State leaders in Massachusetts and Washington are learning it’s hard to predict how much money their taxes on millionaires and billionaires will rake in.
Massachusetts’s brand-new 4% tax on income above $1 million has stunned budget writers by raising $1.8 billion so far this fiscal year, 80% more than lawmakers planned to spend. The cash will be set aside to fund education and transportation projects.
Meanwhile, Washington’s 7% tax on the sale of long-term capital gains over $250,000 has raised a disappointing $433 million this year, 36% less than lawmakers expected. Money raised by the tax funds education services and school construction.
States that impose higher taxes on their highest earners must prepare for revenue swings, fiscal policy experts say, because much of the income earned by the wealthiest Americans can fluctuate with equity markets — such as income from bonuses or selling shares in a company.
“Progressive tax systems, while they aim for fairness, can also inject volatility into state budgets,” said Justin Theal, an officer with the state fiscal health project at the Pew Charitable Trusts, a nonpartisan nonprofit based in Washington, D.C.
The Massachusetts and Washington taxes are also relatively new — this is the first year for Massachusetts’s tax and second year for Washington’s — which creates an additional challenge for budget writers.
“Predicting the revenue from a new tax in its first year is notoriously tricky, because forecasters are working, basically, from a blank slate,” Theal said.
While analysts on the right say volatility is a reason not to tax the rich, left-wing supporters of the strategy say the benefits outweigh the drawbacks.
“The bottom line here is that forecasting is difficult,” Aidan Davis, state policy director for the Institute on Taxation and Economic Policy, a left-leaning think tank based in Washington, D.C., said in an email to Pluribus News. “But it’s nothing that can’t be handled through good budgeting practices.”
State leaders can manage volatile revenue sources by figuring out how much money they can expect to raise each year and setting aside surplus collections in a savings account, Theal and other fiscal and tax policy experts say.
Both the Massachusetts and Washington taxes are “raising needed revenue for each states’ key priorities,” Davis said.
Washington’s capital gains tax brought in $786 million last fiscal year, which ended June 30, 2023. It’s unclear why collections have fallen this year, said Dave Reich, executive director and chief economist for the Economic and Revenue Forecast Council, which provides economic and revenue forecasts to Washington state leaders and the public.
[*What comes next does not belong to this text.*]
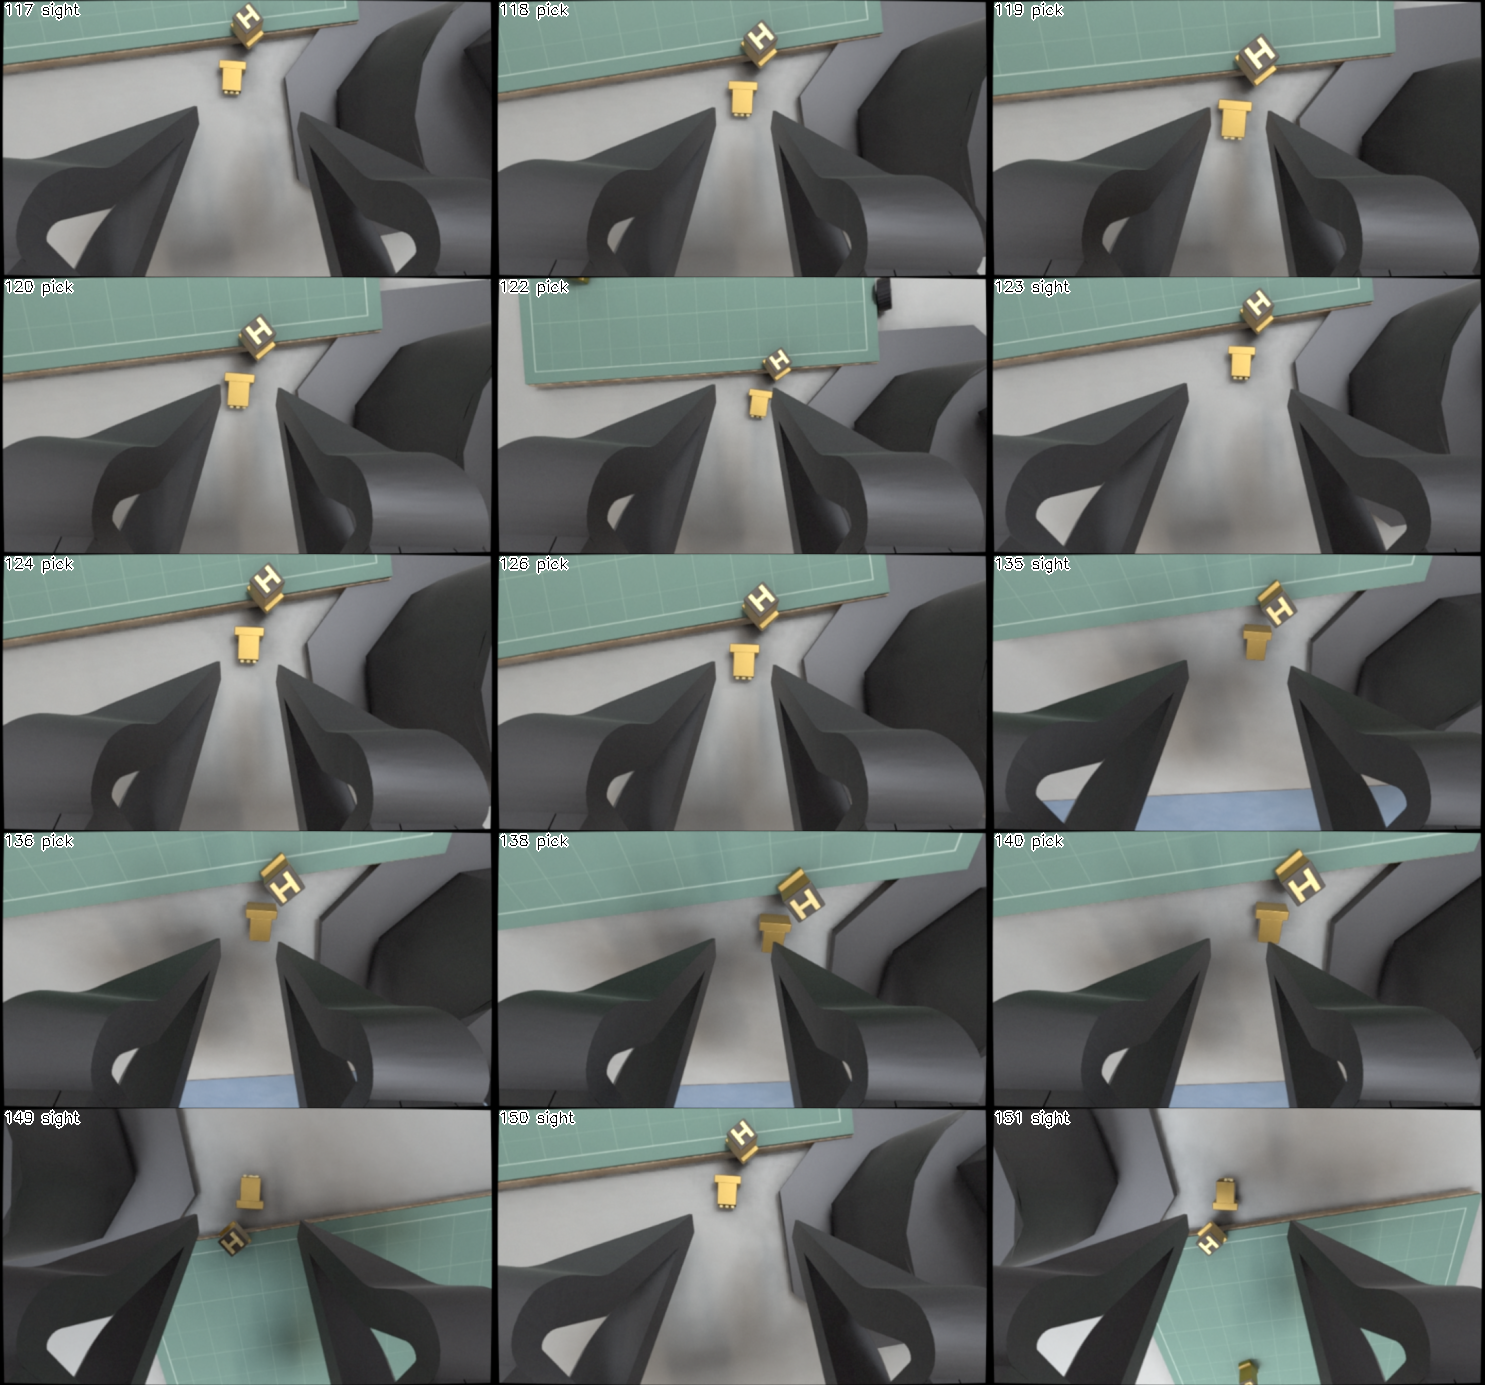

“We don’t know, really, other than to say: For us, it’s a really difficult thing to forecast, because capital gains, even at the national level, are just notoriously volatile from year to year,” Reich said.
Taxpayers may be changing their gains realization strategies in response to the tax, he said. Some may be waiting to sell assets until after the November election, for instance, when Washington voters will decide whether to repeal the capital gains tax.
It’s also possible some high earners have moved out of state, as Amazon founder Jeff Bezos did last year.
Bezos’s move likely does not explain the drop in capital gains collections. While he typically sells billions of dollars worth of Amazon shares each year, he sold no Amazon stock in 2022 or 2023, after Washington’s new tax went into effect, according to CNBC. He gifted $200 million worth of shares at the end of 2023.
Once in income-tax-free Florida, he moved to sell $8.7 billion worth of shares, CNBC reported.
Some states that rely on taxing top-earning residents have structured their budgets to handle inevitable revenue swings.
Connecticut lawmakers, for instance, since 2017 have capped the amount of money from estimated income and pass-through entity tax payments that can be used to balance the budget. Any extra revenue from those sources moves to the state rainy-day fund.
Massachusetts lawmakers created something similar after voters passed the “millionaire’s tax” in 2022.
Money raised by the 4% surtax flows to an account for funding education and transportation, rather than the state’s main spending account. Spending from the education and transportation fund is capped at $1 billion this fiscal year, which ends June 30, and $1.03 billion next year.
That structure gives lawmakers less flexibility to spend money raised by the new tax, said Doug Howgate, president of the Massachusetts Taxpayers Foundation, a nonpartisan research group. But it helps the state manage revenue swings.
“We know that these revenues are going to be volatile,” he said. “So part of the point of the cap is creating this ability to withstand future volatility.”